Colm O'Regan: If Ireland was at Euro 2020 we would have been bate out the door

'Some international tournaments are so poor you watch them thinking ‘Ireland would nearly have won this’. Not this time. We had no place there.'
I jumped out of my seat. For Switzerland. Switzerland! I never cheered as loudly for anything Swiss in my life before. And I remember receiving my first Toblerone. Switzerland’s equaliser against France at 3-3 was just one of lots of moments at this Euro 2020.5 that made me punch the air.
I never thought it would come to this. There hasn’t really been a rollicking championship since Euro 2000. The year I became a man. (And by that I mean the year I watched Euro 2000).
Of course when Ireland’s involved it’s a different thing. But Ireland at a tournament is like family. You have to love them but that doesn’t mean you always enjoy their company.
There was no worrying about What Might Have Been. Some international tournaments are so poor you watch them thinking ‘Ireland would nearly have won this’. Not this time. We had no place there. We’d have been bate out the door. That’s fine. We’re in transition and with defeats costing nothing in ticket prices, there’s never been a better time to rebuild. So if we couldn’t get through the mysterious Nation’s League -at one point I was in danger of accidentally qualifying- then we didn’t deserve it.
So far -this is written before the quarters- it just hasn’t let up. There have been shocks and games that don’t go according to plan. The ball hitting the crossbar or the post, where someone nearly scores and the ball goes up the other end and someone nearly scores there and we are begging for a someone to put the ball out of play so we can digest what we’ve just seen. Lots of goals.
And particularly goals from crosses. My favourite type of goal. A punchline to an elaborate set-up. The perfect punctuation to the sentence that preceded it. The sudden brutal blow after the delicate dance before it.
Proper Football. The kind we misremember from a childhood watching the 1986 world cup. Or a never-ending game played in a rough field, darkness falling, you in your short trousers slamming home a NextGoalWins before collapsing and dreaming of Deasy’s lemonade.
And international championships are also an antidote to modern club football which is often just full of perfect manscaped replicants with 6.0 packs clinically executing the game plan and creating outcomes that don’t diverge too much from the xG. (Don’t ask.)
But internationals, there are still the last vestiges of hardy hoors. You’ll still see the odd North Macedonian like Goran Pandev, who looks like he could do a good day’s work in the bog. Or Giorgio Chiellini a nice man who might also rip out the stove again through the wall if you were late paying him for the job. You wouldn’t mind any team getting as far as possible. Even England, ok no but I mean like you can’t hate them when half the team is Irish.

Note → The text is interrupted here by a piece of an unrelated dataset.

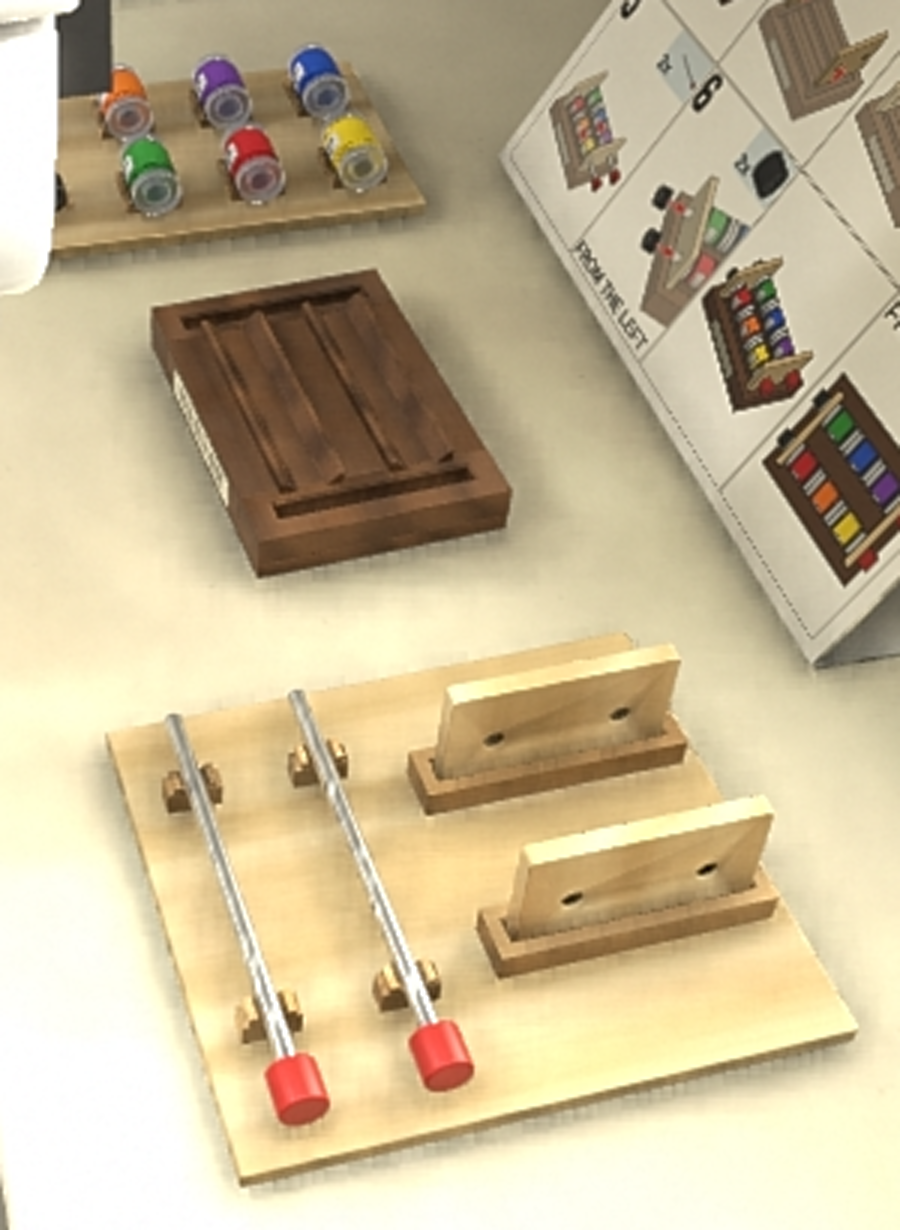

The air-punching happened on the 28th of June. Two matches. Fourteen goals. Probably the greatest day of international football ever. There were more goals on that day than in the whole tournament the year Greece won it. Okay, that’s not true, but it felt that way.
And the thing is, I’ve watched only a small fraction of it. And a lot of that is on the RTÉ Player on a phone while emptying the dishwasher or in the car while waiting. Or on the big computer as I field fundamental questions about ‘Why do they want to score a goal?’ from the Eldest.
But it didn’t matter. When it’s this good I like reading about it, watching minute-by-minutes, hearing guests on podcasts get excited about what they’ve seen. It’s still a group experience. And there aren’t many of them these days.